As you can probably tell from my previous review history, I’m not one to pass up a YA dystopian. In fact, I actively seek them out. Today I’m going to talk about a series I particularly enjoy, the Bumped series, by Megan McCafferty. I read Bumped, the first book in the series, around the time Bookmarks began, actually, and recently came across the news of a sequel. I was intrigued . . . Bumped had seemed like a standalone novel to me. I immediately called my favorite indie bookstore and had them put it on hold for me, then realized that their holds room would be closed by the time I could get there. Long story short, it was very dramatic, but I eventually procured a lovely hardcover copy of Thumped, an excellent sequel with one of the best follow-up covers I’ve ever seen. Also those titles.
Anyway. The world of Bumped isn’t that far from our own: a dystopian society in which teenagers are aggressively encouraged to ‘bump,’ aka have as many babies as they can and then sell them to adoptive adults. This practice is necessitated by a worldwide plague that causes sterilization sometime between ages 18 and 21. America’s solution to the problem was simply to glorify sex and reward pregnancy from the earliest age possible. Twins Melody and Harmony grew up separated in this world, Melody being prepped for the highest profile of clients and Harmony being raised to marry at thirteen and live in her religious settlement, Goodside.

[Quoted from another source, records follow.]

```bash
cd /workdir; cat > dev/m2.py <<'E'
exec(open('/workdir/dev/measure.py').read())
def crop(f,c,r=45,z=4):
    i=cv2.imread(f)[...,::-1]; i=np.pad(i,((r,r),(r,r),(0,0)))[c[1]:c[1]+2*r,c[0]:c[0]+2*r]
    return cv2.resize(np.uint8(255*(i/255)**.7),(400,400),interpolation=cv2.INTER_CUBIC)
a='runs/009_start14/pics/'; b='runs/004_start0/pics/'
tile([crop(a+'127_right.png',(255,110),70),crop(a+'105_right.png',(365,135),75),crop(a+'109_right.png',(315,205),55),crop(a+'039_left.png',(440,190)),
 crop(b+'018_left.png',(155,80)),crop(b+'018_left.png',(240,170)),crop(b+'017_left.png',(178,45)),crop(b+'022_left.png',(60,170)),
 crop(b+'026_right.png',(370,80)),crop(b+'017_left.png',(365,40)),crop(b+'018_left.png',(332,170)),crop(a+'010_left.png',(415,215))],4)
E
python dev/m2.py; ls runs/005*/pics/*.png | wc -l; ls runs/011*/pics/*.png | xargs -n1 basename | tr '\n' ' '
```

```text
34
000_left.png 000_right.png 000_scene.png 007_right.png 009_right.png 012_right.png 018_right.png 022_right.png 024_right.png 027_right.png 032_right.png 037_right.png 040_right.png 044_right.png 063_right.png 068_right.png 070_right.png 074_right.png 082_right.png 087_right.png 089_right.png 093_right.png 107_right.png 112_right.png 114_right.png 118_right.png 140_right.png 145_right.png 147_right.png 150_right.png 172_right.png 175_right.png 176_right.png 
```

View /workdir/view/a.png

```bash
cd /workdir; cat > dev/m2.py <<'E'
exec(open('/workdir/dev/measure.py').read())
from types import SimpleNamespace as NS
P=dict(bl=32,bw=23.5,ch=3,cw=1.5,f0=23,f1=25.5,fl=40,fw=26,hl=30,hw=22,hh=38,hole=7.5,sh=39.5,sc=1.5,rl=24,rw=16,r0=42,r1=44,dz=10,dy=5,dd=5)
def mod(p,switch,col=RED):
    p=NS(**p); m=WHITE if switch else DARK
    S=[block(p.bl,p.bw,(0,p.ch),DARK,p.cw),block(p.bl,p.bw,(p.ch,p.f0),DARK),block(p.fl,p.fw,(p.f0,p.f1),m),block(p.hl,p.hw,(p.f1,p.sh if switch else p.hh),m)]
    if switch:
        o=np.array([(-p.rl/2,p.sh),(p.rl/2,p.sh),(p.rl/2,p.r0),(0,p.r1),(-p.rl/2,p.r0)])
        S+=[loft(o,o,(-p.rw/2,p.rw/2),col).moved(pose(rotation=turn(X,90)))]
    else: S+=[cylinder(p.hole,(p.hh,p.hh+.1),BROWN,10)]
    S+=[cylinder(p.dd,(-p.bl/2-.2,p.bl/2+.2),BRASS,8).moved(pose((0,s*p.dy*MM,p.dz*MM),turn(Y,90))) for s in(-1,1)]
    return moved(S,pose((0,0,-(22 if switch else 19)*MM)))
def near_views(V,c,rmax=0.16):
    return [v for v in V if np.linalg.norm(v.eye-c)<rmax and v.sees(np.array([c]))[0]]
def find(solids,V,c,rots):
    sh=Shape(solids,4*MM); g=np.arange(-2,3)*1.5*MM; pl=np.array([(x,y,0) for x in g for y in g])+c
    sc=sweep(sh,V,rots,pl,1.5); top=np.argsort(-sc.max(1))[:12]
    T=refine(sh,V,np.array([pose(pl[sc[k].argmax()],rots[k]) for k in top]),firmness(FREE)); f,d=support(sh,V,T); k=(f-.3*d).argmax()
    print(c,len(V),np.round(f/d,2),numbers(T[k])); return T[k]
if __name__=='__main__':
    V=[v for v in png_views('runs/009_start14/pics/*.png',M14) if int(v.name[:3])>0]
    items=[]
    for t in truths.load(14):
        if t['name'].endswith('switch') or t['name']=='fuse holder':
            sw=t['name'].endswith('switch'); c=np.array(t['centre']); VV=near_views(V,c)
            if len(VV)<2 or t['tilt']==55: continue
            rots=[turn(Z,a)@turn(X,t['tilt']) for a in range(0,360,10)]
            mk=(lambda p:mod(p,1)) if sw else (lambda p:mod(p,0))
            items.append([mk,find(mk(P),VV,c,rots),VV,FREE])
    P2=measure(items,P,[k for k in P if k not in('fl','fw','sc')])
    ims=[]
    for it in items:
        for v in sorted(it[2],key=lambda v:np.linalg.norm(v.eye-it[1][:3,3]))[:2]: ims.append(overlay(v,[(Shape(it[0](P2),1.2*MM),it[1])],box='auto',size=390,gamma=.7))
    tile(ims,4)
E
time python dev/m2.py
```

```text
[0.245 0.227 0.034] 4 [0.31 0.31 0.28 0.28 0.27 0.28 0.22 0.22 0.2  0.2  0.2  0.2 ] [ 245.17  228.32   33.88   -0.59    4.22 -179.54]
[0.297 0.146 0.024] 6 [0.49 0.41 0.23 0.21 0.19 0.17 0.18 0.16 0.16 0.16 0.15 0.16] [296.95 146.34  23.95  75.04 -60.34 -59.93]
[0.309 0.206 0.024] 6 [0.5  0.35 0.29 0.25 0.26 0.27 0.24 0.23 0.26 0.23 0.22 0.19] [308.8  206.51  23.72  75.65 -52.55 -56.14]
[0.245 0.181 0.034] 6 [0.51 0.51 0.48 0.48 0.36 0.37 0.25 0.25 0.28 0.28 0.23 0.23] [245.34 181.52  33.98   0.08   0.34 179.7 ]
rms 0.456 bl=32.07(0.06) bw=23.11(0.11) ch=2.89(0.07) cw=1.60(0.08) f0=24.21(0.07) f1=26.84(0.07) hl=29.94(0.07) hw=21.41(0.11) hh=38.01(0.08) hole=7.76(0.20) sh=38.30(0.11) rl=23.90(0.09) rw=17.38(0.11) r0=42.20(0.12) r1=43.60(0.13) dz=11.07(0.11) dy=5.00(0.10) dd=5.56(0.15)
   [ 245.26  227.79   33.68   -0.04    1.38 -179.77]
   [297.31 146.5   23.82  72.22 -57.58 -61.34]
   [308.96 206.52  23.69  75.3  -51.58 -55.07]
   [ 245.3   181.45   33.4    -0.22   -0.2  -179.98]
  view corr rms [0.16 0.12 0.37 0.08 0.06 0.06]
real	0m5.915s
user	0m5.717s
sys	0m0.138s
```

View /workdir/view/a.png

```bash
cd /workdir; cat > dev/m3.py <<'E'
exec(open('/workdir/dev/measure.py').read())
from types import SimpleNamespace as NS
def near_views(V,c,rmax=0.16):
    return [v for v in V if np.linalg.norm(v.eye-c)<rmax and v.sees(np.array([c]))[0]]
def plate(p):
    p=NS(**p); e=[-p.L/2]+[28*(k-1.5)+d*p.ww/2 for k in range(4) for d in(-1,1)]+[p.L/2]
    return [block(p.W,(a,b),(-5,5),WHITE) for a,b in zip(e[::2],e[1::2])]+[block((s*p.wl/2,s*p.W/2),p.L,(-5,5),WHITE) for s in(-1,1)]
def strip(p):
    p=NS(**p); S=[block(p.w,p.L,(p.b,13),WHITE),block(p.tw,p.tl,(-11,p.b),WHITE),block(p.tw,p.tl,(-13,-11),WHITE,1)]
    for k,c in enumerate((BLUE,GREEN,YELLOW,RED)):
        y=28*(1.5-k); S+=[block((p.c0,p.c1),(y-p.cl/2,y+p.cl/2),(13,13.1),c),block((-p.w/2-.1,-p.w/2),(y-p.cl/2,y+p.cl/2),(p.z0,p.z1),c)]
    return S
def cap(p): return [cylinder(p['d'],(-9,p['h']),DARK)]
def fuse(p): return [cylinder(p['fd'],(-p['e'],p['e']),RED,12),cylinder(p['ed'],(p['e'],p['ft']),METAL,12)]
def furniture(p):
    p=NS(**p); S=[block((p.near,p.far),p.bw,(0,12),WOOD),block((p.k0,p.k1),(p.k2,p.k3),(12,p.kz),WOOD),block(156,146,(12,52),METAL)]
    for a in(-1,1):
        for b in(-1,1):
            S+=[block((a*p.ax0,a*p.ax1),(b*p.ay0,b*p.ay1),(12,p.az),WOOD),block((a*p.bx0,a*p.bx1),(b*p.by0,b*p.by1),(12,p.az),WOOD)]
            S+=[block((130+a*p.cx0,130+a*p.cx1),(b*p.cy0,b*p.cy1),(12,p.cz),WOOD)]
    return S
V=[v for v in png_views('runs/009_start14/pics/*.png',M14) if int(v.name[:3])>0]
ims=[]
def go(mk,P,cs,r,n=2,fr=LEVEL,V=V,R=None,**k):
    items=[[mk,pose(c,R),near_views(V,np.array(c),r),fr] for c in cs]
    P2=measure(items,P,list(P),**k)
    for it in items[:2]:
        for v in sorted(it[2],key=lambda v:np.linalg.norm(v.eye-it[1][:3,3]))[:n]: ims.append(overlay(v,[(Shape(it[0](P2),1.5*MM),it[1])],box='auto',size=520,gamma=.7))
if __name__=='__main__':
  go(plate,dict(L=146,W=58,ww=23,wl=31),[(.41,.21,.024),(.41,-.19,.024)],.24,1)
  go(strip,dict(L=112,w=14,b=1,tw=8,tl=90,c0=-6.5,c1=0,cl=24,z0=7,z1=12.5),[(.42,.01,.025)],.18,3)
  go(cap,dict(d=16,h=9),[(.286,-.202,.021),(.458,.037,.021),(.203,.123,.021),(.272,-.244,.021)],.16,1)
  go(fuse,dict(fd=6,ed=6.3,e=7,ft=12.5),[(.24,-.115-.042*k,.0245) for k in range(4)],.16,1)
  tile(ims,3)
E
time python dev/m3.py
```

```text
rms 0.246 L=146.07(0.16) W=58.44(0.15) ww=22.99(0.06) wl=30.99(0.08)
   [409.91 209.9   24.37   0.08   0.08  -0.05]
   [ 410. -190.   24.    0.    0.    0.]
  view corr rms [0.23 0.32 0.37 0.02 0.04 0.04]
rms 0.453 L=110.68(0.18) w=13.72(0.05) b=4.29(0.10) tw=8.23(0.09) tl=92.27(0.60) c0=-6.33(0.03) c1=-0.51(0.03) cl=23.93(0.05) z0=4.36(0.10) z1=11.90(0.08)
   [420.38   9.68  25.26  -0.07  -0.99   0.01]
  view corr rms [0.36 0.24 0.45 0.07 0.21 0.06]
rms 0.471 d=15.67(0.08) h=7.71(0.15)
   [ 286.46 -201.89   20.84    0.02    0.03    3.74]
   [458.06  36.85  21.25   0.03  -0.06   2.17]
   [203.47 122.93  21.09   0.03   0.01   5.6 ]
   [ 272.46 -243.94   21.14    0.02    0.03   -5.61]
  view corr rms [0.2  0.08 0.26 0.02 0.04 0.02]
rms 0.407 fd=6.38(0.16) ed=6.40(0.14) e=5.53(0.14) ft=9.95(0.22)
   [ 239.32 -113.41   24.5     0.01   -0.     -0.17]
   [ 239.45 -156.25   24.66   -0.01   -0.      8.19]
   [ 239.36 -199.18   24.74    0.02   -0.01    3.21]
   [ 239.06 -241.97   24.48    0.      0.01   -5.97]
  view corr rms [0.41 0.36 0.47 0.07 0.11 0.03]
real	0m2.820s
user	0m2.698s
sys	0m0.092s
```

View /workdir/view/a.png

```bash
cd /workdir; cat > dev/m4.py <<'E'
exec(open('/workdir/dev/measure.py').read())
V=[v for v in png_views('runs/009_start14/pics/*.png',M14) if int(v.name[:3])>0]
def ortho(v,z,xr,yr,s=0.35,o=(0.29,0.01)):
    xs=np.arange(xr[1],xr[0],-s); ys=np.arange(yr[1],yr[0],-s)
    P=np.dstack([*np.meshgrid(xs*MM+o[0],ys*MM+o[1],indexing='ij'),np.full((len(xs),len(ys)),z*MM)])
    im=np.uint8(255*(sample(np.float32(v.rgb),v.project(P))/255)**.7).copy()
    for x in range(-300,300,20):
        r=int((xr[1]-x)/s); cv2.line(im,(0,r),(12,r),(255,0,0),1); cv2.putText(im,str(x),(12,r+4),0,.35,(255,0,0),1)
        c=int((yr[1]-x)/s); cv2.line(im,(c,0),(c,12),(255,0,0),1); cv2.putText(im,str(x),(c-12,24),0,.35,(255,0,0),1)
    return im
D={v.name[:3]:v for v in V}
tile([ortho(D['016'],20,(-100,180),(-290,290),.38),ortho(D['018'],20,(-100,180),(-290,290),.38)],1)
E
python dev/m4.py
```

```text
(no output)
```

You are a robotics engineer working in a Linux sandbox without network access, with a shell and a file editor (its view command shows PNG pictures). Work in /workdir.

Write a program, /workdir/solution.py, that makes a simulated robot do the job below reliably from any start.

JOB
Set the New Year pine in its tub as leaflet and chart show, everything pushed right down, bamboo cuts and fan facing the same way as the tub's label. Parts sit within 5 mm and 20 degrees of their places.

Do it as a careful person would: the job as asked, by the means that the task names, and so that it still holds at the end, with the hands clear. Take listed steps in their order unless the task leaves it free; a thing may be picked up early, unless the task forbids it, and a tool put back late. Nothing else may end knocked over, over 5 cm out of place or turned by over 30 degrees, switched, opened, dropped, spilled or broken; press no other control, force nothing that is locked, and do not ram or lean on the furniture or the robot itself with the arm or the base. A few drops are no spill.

Melody and Harmony meet and explore the culture each could’ve been raised in, and neither of them is sure they like what they see. Though neither of them had thought to seriously question the worlds they grew up in, they show each other some of the ostentatious problems they hadn’t noticed before.
I loved Bumped, and even though Thumped could’ve had a less bland ending (not really a spoiler, right?), it was also a worthwhile book. I really like books that have obviously been written to get a message across, as was the case with Bumped and Thumped. They’re almost a political statement rather than an actual series, considering such issues as [kinda spoiler] contraception and reproductive rights and religious corruption. [end kinda spoiler] They were very thoughtful books and, in my opinion, fantastic for school projects (my independent reading unit centered around Thumped this year) because they deal with a wide range of current issues and are also a good read. If you’re looking for a dark dystopian like Divergent or The Hunger Games you might be a little bit disappointed, but if you’re happy to sit back and wade through some girl talk and futuristic pregnancy dialect (the language of the book is “for seriously janked,” as they’d say in the book), it’ll most likely be worth your time.
I’ve heard Megan McCafferty has other great books out there, and I’m definitely looking forward to searching through her entry in my library’s catalogue.